Toowoon Bay is a suburb of the Central Coast region of New South Wales, Australia, located on a peninsula between Tuggerah Lake and the Pacific Ocean south of The Entrance. It is part of the local government area.

== Location ==
Toowoon Bay's village centre is within The Entrance district and is situated at the intersection of Toowoon Bay Rd and Bay Rd (which is a tourist route to The Entrance).

The Toowoon Bay beach is located at the eastern end of Toowoon Bay Rd with access from Bay Road (250 metres south of the village intersection). The beach is patrolled by Central Coast Council Lifeguard's during week days and lifesaver volunteers from the Toowoon Bay SLSC on weekends during summer. The Toowoon Bay SLSC has a strong local following within The Entrance district. In 2005, the Toowoon Bay SLSC had a new clubhouse constructed.

The beach is popular for swimming and fishing, with a gentle surf as the beach is protected from winds and strong currents. Sail boarding and kite surfing are popular out on the bay.

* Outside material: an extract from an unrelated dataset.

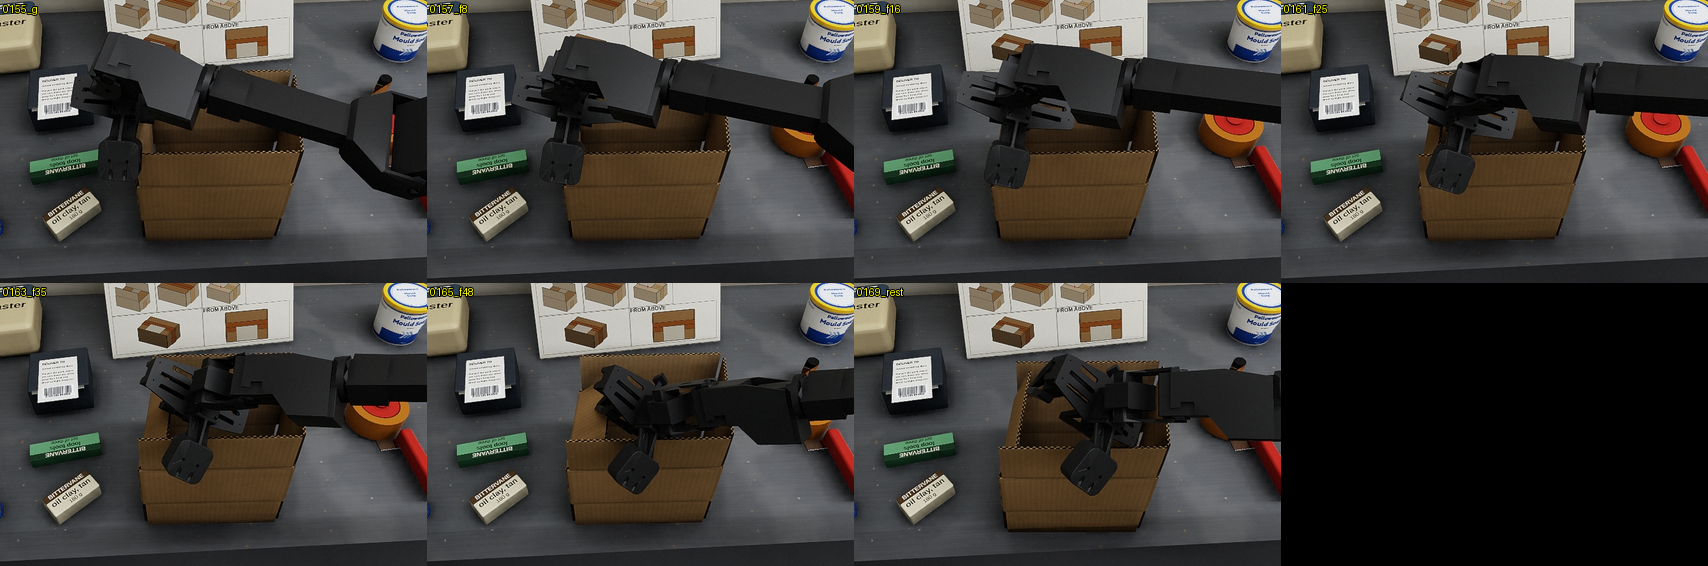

The closest shopping centre with full supermarket, banks, and general retail is at The Entrance. It is also at The Entrance where recreation facilities including the ocean baths, cricket pitch, and memorial park are located.

== Education ==

Children from Toowoon Bay are in the area for The Entrance Public School.

== Transport ==
Toowoon Bay is serviced by The Entrance Red Bus Service with one route to The Entrance. The closest railway station is Tuggerah railway station which is serviced by the Central Coast & Newcastle Line.